Amos and Hosea condemned the exploitative 'kingdoms' of Jeroboam II and Uzziah.44 Jesus spoke against the 'kingdoms' of Rome and the temple elite. The exploitative practices of these kingdoms were the same, as was the respective social critiques of the prophets Amos and Hosea and the social prophet Jesus.
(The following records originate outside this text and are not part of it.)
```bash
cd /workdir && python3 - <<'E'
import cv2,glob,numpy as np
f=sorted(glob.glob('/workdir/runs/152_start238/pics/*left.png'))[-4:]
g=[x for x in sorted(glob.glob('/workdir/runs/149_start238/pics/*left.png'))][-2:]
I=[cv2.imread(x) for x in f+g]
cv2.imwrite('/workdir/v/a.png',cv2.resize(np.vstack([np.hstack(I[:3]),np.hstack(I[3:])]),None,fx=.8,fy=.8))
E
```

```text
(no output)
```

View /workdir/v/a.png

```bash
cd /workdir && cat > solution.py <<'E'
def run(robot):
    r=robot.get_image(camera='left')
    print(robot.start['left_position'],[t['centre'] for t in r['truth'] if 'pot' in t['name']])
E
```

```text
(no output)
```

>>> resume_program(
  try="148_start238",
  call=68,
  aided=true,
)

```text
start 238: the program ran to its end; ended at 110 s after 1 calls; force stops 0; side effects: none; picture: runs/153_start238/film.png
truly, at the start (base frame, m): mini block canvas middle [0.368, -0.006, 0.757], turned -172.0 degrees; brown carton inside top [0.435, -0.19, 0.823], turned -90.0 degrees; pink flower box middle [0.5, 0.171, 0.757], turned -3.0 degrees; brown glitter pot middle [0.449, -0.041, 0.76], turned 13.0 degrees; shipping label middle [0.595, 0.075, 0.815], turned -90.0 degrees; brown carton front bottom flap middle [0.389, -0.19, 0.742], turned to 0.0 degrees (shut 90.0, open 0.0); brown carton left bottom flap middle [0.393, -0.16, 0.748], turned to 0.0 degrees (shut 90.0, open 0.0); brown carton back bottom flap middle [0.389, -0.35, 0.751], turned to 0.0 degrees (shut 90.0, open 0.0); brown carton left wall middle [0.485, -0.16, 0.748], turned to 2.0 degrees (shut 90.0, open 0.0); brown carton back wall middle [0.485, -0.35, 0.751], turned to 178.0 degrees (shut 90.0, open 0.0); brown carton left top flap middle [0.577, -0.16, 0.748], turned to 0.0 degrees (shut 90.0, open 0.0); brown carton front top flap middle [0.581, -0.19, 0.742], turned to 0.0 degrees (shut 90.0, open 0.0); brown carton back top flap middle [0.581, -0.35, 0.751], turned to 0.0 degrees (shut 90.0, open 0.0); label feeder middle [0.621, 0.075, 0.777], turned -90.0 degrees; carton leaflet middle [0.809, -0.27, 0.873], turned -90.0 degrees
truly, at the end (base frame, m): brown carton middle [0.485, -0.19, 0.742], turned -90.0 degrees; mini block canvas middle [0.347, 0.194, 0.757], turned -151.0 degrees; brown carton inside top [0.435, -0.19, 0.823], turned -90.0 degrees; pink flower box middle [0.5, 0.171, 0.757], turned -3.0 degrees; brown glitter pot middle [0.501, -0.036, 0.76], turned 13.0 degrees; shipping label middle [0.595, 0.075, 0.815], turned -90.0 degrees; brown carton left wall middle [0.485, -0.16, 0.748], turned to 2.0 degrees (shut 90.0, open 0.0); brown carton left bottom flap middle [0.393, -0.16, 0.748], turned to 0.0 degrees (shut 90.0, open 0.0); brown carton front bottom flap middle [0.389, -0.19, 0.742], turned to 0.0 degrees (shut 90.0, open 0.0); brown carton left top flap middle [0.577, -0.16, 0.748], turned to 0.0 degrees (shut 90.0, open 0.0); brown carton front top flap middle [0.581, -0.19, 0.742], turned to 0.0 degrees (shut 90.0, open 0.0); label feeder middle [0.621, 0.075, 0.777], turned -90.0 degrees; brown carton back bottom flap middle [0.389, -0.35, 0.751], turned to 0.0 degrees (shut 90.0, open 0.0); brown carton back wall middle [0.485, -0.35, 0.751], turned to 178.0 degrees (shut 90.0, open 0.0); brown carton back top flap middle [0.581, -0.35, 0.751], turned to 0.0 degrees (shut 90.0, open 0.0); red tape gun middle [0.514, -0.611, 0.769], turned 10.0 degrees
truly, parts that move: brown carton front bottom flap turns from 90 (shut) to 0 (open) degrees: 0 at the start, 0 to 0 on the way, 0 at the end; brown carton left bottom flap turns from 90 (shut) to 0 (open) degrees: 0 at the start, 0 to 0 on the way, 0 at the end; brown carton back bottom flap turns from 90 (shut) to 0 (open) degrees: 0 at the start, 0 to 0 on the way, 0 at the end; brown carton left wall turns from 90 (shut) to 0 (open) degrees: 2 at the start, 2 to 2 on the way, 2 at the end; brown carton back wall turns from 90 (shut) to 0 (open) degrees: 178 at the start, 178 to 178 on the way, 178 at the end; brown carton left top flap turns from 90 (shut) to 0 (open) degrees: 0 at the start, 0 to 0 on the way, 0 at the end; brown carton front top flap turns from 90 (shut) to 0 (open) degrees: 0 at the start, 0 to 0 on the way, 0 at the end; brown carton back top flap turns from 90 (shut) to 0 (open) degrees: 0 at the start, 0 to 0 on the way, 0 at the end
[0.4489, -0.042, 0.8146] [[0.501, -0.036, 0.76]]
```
In a colonial situation, like the one which existed in the times of Amos and Hosea and Jesus respectively, the elite always have a substantial stake in maintaining the status quo (Horsley 1993:16). Interests have to be protected. Even the 'middle strata' (e.g. scribes and scholar-teachers like the Pharisees and Sadducees in the time of Jesus) make adjustments to find themselves a role in the colonial system (Horsley 1993:16). There are, however, also those from the 'ordinary' walks of life who take up the role of prophetic spokesperson for God and leader of the people (Horsley 2003:103). Jesus took up this role and, following in the footsteps of those before him (such as Isaiah, Jeremiah, Amos and Hosea), proclaimed an inclusive God who condemns exploitation and structural violence against the 'small ones' of society. As was the case with Isaiah, Amos and Hosea, Jesus therefore decided to walk 'the dangerous path of justice and righteousness' (to use the term of Berquist 1993:54). Consequently it is understandable that some of his contemporaries saw him as 'one of the prophets of old'.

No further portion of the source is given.